Campaigners on Friday dumped a basket of 1,071 rotten apples outside the headquarters of Britain's biggest police force, in protest at officers accused of domestic abuse and violence against women and girls.
The Metropolitan Police said this week that 1,071 officers had been or are under investigation after one of its officers pleaded guilty to 24 rapes and a string of other sex offences.
That came less than two years after another serving officer with the London force kidnapped, raped and murdered a young woman, rocking public confidence in the police.
"We've been told time and time again that it's just one bad apple here and there, but this is actually a fundamental problem right across policing," said Ruth Davison, head of the domestic abuse charity Refuge, which organised the protest.
"It has to be called out now because women's lives are at risk," Davison told AFP.
She called for any officer facing formal allegations to be suspended while an investigation takes place.
"At the moment, as women and girls, how can we - if we experience a crime - feel confident to go the police knowing that the person we speak to may be a perpetrator?" she said.

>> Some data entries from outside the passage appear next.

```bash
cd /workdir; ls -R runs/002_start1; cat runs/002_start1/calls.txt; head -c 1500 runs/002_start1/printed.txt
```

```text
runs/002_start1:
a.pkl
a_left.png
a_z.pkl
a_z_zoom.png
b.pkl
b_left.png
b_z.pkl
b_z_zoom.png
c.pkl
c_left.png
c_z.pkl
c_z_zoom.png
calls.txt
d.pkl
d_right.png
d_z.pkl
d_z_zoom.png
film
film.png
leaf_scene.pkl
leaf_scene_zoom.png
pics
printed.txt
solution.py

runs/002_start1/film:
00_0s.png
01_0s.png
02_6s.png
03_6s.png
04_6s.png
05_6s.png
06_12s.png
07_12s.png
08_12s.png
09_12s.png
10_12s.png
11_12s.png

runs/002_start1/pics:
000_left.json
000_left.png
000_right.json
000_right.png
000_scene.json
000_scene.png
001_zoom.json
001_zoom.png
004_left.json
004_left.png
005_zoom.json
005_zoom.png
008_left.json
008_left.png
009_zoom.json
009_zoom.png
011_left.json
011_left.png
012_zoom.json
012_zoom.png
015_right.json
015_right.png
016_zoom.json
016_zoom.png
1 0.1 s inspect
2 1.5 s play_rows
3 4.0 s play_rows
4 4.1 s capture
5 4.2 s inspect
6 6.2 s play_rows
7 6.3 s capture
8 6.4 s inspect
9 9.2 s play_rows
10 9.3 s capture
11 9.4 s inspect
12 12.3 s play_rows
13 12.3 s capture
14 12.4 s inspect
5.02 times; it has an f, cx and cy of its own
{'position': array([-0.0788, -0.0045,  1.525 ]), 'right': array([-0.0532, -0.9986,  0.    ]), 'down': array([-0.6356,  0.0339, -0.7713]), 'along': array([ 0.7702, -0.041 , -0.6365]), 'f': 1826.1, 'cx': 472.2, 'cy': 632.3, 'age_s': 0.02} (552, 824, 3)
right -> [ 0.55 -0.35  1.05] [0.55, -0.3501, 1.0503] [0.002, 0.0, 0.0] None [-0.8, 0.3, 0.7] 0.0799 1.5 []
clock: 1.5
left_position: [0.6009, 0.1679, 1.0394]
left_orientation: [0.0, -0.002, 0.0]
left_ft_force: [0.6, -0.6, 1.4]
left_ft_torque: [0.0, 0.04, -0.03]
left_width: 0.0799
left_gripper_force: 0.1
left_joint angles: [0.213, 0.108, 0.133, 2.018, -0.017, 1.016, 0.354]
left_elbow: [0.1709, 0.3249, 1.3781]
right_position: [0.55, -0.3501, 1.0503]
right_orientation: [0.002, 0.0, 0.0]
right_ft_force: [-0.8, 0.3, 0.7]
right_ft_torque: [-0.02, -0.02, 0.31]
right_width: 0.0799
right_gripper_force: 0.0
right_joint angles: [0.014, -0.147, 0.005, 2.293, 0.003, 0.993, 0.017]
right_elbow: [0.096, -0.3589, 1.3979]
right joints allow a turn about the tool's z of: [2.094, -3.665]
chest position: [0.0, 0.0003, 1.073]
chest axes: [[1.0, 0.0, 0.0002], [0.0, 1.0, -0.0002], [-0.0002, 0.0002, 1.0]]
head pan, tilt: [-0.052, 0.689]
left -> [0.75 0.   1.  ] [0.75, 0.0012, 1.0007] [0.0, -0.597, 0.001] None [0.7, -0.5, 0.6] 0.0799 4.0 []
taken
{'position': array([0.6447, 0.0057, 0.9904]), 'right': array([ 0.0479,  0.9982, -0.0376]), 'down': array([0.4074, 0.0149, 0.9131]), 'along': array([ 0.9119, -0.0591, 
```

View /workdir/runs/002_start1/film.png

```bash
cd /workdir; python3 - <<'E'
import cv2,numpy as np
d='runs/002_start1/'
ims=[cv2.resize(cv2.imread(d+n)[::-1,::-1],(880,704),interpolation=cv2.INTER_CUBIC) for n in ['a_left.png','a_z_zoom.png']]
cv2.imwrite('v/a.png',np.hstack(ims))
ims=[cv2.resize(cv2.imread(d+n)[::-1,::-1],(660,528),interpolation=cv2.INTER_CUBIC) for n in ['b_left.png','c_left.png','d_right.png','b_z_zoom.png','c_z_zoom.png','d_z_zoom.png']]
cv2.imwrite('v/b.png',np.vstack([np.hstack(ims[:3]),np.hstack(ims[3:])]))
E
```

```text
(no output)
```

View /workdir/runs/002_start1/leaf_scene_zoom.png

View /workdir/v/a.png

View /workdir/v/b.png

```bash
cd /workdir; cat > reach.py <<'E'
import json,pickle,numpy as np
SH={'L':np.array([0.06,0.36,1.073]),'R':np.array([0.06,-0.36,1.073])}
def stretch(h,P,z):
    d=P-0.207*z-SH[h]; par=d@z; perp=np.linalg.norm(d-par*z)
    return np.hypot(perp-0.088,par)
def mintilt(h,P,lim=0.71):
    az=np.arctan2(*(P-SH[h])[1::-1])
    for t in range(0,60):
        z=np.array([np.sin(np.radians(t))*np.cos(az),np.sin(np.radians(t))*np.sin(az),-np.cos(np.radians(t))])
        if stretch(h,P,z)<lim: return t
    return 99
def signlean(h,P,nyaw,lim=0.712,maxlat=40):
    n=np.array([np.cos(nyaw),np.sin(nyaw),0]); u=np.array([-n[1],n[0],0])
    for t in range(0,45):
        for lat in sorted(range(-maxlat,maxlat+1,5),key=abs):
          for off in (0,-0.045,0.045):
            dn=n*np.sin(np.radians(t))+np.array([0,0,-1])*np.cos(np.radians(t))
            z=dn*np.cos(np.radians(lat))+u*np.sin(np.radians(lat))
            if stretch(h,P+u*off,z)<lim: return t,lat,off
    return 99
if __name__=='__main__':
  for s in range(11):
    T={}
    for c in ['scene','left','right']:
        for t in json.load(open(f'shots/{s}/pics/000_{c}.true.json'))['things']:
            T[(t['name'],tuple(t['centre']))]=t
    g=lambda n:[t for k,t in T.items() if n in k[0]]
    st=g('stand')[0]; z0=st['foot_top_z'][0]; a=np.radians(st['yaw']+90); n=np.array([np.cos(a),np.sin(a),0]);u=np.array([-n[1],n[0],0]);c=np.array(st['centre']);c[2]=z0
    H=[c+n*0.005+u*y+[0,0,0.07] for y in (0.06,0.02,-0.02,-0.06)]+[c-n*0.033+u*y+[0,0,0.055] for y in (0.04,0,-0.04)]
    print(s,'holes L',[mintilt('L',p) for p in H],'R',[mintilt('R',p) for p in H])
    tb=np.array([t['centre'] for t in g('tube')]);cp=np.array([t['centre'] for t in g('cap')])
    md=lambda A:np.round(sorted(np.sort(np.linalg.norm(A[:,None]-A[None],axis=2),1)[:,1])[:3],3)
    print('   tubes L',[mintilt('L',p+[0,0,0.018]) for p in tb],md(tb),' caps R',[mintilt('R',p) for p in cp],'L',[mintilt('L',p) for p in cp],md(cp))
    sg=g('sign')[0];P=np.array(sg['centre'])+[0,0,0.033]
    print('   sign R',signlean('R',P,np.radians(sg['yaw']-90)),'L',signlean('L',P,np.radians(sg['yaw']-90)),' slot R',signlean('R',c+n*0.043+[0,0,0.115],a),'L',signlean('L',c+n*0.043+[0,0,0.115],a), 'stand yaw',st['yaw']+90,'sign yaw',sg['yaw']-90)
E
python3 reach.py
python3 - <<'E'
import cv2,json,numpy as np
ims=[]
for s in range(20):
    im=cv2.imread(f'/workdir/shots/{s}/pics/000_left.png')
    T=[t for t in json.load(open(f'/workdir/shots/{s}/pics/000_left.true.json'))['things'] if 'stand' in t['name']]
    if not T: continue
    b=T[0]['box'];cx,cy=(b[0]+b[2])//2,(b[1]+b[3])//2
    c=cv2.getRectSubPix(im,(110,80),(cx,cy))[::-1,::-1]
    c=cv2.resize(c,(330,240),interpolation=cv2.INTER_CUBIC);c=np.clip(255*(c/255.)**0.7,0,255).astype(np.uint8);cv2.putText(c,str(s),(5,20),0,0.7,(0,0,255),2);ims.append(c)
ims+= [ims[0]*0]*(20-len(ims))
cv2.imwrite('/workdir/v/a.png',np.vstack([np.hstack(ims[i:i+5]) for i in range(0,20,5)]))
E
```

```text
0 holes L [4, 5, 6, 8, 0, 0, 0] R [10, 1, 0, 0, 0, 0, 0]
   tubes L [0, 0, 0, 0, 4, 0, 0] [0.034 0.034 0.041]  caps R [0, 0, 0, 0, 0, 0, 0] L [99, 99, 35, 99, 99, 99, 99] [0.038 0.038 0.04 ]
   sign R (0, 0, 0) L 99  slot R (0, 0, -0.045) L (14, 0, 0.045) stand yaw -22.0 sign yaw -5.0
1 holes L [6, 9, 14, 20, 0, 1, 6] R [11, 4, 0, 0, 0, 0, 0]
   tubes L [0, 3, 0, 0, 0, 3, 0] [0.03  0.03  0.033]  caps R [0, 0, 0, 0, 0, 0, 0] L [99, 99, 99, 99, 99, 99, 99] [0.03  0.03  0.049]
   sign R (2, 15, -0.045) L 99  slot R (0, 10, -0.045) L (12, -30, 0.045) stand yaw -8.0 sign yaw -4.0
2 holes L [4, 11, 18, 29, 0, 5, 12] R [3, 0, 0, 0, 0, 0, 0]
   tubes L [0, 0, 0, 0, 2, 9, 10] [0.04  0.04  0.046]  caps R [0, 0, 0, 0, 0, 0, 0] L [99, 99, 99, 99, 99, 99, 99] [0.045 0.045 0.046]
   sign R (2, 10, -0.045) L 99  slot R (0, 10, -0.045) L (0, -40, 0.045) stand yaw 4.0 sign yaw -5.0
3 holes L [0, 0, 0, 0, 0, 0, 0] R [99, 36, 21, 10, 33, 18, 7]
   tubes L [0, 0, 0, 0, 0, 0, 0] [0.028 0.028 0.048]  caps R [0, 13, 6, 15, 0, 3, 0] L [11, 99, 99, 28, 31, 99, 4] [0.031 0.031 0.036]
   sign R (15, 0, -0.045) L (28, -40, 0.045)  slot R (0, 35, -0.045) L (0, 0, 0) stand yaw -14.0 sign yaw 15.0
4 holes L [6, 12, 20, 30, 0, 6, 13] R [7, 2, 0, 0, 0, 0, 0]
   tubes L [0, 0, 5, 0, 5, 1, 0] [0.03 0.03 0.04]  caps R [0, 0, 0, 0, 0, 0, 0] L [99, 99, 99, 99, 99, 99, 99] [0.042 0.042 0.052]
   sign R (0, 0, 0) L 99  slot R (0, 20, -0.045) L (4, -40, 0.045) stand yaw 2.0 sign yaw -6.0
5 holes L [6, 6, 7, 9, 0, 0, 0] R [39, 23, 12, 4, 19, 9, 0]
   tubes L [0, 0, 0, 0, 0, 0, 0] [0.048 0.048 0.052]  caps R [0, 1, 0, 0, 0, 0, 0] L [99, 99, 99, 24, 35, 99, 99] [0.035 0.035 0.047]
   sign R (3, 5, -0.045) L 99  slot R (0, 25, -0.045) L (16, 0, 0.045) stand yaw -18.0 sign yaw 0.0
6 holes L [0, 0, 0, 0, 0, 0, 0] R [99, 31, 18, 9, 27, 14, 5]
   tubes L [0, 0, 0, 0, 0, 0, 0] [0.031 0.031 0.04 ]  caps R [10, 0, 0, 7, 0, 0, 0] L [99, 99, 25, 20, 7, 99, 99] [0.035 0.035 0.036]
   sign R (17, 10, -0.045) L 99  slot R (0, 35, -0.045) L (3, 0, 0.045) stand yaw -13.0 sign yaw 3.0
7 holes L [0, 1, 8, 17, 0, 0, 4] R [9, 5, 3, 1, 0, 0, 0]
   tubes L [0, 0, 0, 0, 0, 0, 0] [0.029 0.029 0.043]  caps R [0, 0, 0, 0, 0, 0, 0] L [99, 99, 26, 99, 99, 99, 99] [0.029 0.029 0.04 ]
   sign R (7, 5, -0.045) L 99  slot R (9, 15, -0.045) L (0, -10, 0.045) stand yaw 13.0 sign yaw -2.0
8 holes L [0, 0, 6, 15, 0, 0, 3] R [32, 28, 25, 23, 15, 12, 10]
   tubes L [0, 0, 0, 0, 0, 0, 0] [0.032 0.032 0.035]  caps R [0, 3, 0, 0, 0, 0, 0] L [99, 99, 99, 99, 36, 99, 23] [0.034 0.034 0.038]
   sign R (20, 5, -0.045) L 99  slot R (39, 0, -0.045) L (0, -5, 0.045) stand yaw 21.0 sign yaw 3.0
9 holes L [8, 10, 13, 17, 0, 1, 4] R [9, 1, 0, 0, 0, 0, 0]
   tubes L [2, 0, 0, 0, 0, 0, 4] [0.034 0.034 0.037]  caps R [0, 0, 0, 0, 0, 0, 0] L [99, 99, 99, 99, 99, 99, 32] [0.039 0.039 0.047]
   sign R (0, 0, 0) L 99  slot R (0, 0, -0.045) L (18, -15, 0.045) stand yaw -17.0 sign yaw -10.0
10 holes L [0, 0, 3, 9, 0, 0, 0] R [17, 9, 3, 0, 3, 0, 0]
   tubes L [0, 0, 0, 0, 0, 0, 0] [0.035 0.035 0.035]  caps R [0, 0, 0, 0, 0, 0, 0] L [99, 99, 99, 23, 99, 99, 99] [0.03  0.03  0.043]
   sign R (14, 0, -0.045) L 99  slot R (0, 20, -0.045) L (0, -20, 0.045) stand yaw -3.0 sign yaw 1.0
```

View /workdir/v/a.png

The protest outside New Scotland Yard follows comments by the headteacher of a leading private London girls' school, who said pupils now had to be warned not to approach policemen.
Fionnuala Kennedy, head of Wimbledon High School, said the failings of the Met Police to "stand between the vulnerable public and these officers wielding unchecked power" left her "breathless with anger".
She wrote on her school blog that teachers now had to tell pupils, "Don't allow a lone policeman to approach you, at any time".
Both David Carrick, who pleaded guilty this week, and Wayne Couzens, who murdered Sarah Everard in 2021 and was jailed for life, served in the Met's armed unit protecting MPs and foreign diplomats.
Carrick will be sentenced next month. After his court appearance on Monday, Met Police's Assistant Commissioner Louisa Rolfe said his case was "sickening and horrific" and acknowledged that it had "far-reaching consequences" for policing.
"I can't believe that we are operating in a context where we tell our children you may not be safe to approach the police," said Davison.
"Trust and confidence is at an all-time low in the police. David Carrick was able to say to people 'I'm a police officer. No one will believe you, it'll be your word against mine'... which is why we have to have a zero-tolerance approach," she said.